The scoop on the man who brought down Genovese

9237035285?profile=original“His impact on the American Mafia was much more than to just have helped the law incarcerate a man who at the time, they considered perhaps the most powerful hoodlum in the country. By helping to nail him and thus sending him to prison, he created a chain of events that would have perhaps, the most significant repercussions on Italian-American organized crime since its recognized inception in 1931.”

So begins Thom L. Jones’ article about criminal Nelson Cantellops. He was of minor significance as far as criminal deeds go, but as Jones writes, his impact on the American Mafia in general and the Genovese crime family in particular was huge.
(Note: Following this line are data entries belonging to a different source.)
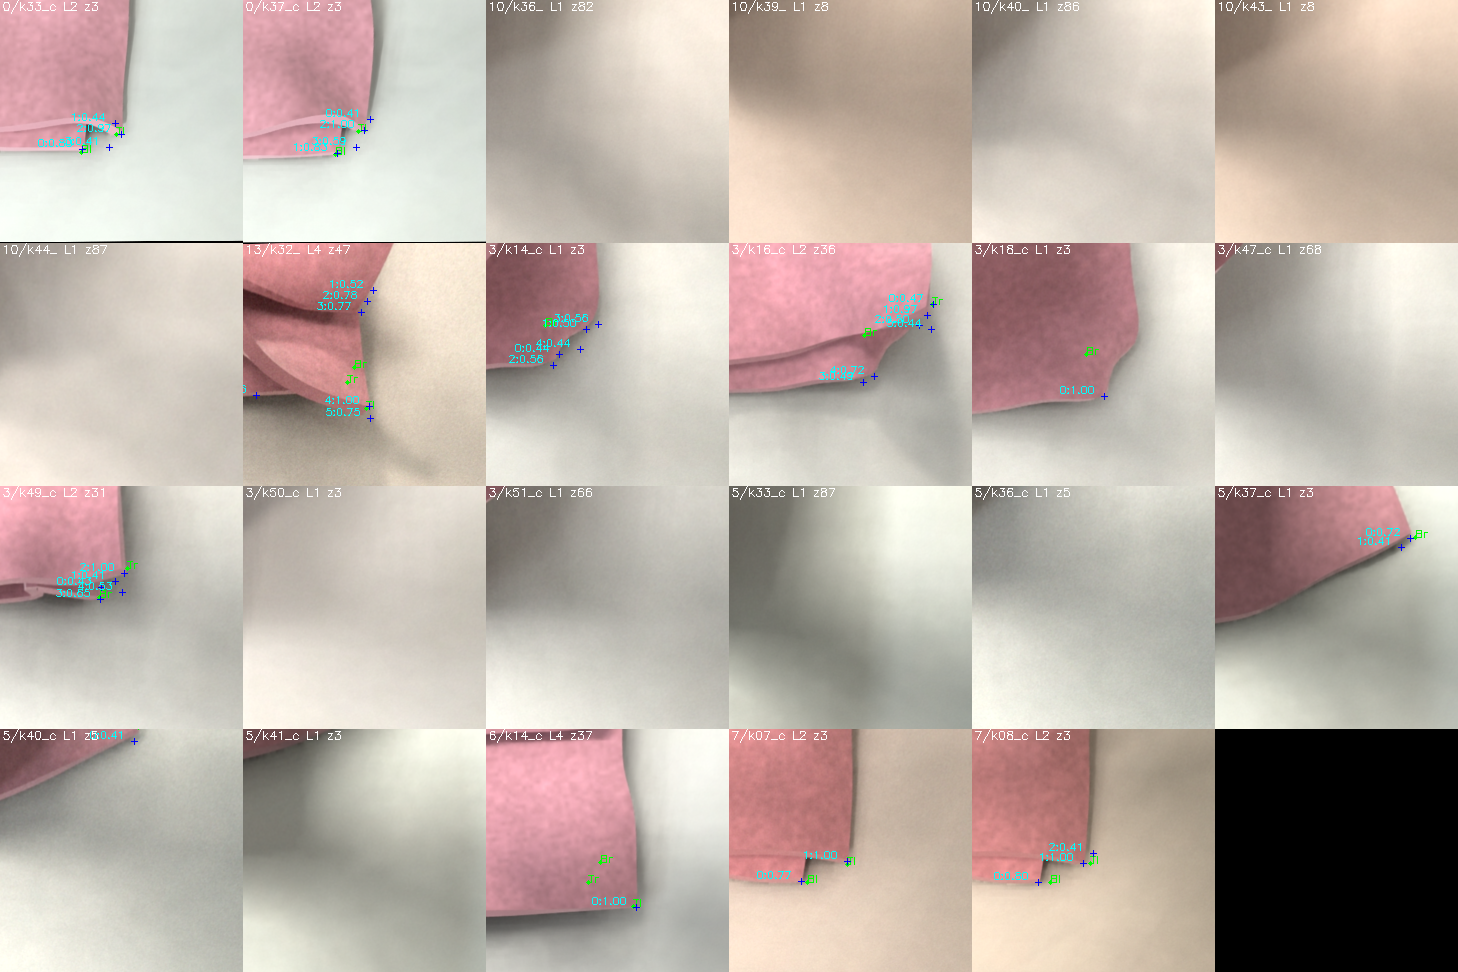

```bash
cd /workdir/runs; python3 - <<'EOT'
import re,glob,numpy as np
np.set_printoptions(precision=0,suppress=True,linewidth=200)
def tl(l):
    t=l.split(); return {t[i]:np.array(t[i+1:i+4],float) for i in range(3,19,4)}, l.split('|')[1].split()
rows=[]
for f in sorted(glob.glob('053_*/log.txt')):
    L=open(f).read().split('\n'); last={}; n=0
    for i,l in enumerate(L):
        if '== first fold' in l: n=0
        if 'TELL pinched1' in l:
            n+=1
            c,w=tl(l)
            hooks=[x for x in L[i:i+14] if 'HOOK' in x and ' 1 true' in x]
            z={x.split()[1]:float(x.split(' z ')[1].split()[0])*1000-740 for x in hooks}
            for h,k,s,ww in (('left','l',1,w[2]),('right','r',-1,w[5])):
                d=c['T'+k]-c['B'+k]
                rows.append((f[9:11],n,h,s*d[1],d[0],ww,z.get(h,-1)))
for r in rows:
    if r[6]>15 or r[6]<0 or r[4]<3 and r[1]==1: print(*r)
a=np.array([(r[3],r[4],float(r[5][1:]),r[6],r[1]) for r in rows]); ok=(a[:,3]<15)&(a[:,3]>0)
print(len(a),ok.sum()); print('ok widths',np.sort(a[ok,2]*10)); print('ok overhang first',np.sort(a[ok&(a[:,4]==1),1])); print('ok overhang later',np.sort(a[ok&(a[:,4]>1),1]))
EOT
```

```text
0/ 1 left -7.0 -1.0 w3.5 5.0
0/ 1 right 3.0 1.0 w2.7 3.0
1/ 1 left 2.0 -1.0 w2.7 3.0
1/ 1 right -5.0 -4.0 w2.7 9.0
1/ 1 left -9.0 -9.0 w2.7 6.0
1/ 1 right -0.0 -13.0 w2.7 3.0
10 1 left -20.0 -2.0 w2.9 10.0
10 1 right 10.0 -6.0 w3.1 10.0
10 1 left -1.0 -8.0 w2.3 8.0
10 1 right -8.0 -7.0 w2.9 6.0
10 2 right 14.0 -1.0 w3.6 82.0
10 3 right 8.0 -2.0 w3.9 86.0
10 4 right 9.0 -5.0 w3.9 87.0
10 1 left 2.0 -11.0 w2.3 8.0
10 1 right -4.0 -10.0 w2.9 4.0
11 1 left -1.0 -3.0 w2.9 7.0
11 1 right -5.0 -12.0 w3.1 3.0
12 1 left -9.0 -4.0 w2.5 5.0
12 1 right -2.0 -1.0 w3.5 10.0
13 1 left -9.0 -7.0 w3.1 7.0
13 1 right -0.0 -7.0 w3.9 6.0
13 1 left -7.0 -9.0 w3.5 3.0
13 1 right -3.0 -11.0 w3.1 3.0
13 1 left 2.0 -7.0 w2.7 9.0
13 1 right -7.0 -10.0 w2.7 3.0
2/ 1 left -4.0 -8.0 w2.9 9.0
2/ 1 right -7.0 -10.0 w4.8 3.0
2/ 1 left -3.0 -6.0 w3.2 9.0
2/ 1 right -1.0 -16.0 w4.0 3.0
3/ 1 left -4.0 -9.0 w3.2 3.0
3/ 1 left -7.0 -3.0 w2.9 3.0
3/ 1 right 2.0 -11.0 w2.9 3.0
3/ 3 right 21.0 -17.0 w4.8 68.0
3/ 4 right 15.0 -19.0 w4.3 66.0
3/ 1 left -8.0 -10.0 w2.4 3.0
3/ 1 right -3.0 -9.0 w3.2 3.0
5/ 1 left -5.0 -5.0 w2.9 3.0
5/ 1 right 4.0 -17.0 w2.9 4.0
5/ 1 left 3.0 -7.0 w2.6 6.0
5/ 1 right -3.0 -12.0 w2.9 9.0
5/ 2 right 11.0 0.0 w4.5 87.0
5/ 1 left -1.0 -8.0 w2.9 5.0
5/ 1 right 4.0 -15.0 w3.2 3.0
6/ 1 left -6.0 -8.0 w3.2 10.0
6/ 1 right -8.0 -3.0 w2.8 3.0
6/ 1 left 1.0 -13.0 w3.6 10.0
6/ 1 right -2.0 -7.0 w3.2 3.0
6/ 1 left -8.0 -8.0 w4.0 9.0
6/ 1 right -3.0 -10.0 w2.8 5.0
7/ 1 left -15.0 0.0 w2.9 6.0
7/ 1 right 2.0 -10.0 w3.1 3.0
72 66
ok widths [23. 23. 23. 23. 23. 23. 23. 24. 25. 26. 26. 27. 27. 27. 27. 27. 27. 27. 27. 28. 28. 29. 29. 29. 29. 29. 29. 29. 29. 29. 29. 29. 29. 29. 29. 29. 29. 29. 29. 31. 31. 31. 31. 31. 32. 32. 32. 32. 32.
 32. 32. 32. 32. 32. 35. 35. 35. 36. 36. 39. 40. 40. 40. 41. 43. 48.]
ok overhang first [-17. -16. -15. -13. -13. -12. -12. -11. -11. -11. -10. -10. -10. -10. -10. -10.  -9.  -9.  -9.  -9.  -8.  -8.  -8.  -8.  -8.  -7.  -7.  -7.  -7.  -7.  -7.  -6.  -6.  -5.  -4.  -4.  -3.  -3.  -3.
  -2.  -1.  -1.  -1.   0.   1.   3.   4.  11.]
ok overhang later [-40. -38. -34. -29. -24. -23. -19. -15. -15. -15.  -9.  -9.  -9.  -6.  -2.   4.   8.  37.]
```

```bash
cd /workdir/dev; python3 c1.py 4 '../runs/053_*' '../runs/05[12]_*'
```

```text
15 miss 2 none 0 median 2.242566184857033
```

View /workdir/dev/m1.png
After posting his piece on Gangsters Inc. in November of 2010, Thom received an e-mail from someone who claimed to have more information to add to this story. The contact brought Jones in contact with the daughter of Cantellops which resulted in a wealth of new and never-before-published information about this infamous turncoat.

“I think it clears up the mystery about the ending of this guy once and for all,” Jones tells Gangsters Inc. “Another scoop for the site!”

Below is Jones’ additional never-before-released information about Cantellops. You can read his earlier story about Cantellops in Get ’The Right Man’: How the FBN nailed Vito Genovese.

THE SCOOP ON NELSON SILVA CANTELLOPS:

THE MAN WHO BROUGHT DOWN VITO GENOVESE

By Thom L. Jones

9237036281?profile=originalNelson Silva Cantellops (right) lived with his wife, Candida Velez and their three children, two boys and a girl, at 104/56 East 161st Street in the Bronx.

According to his daughter, Nilsa, he was not much of a father. Never brought anything home for his wife or children; no special treats, no clothes or toys; never went to the market for them; was a serial spouse abuser, often beating his wife when he came home drunk.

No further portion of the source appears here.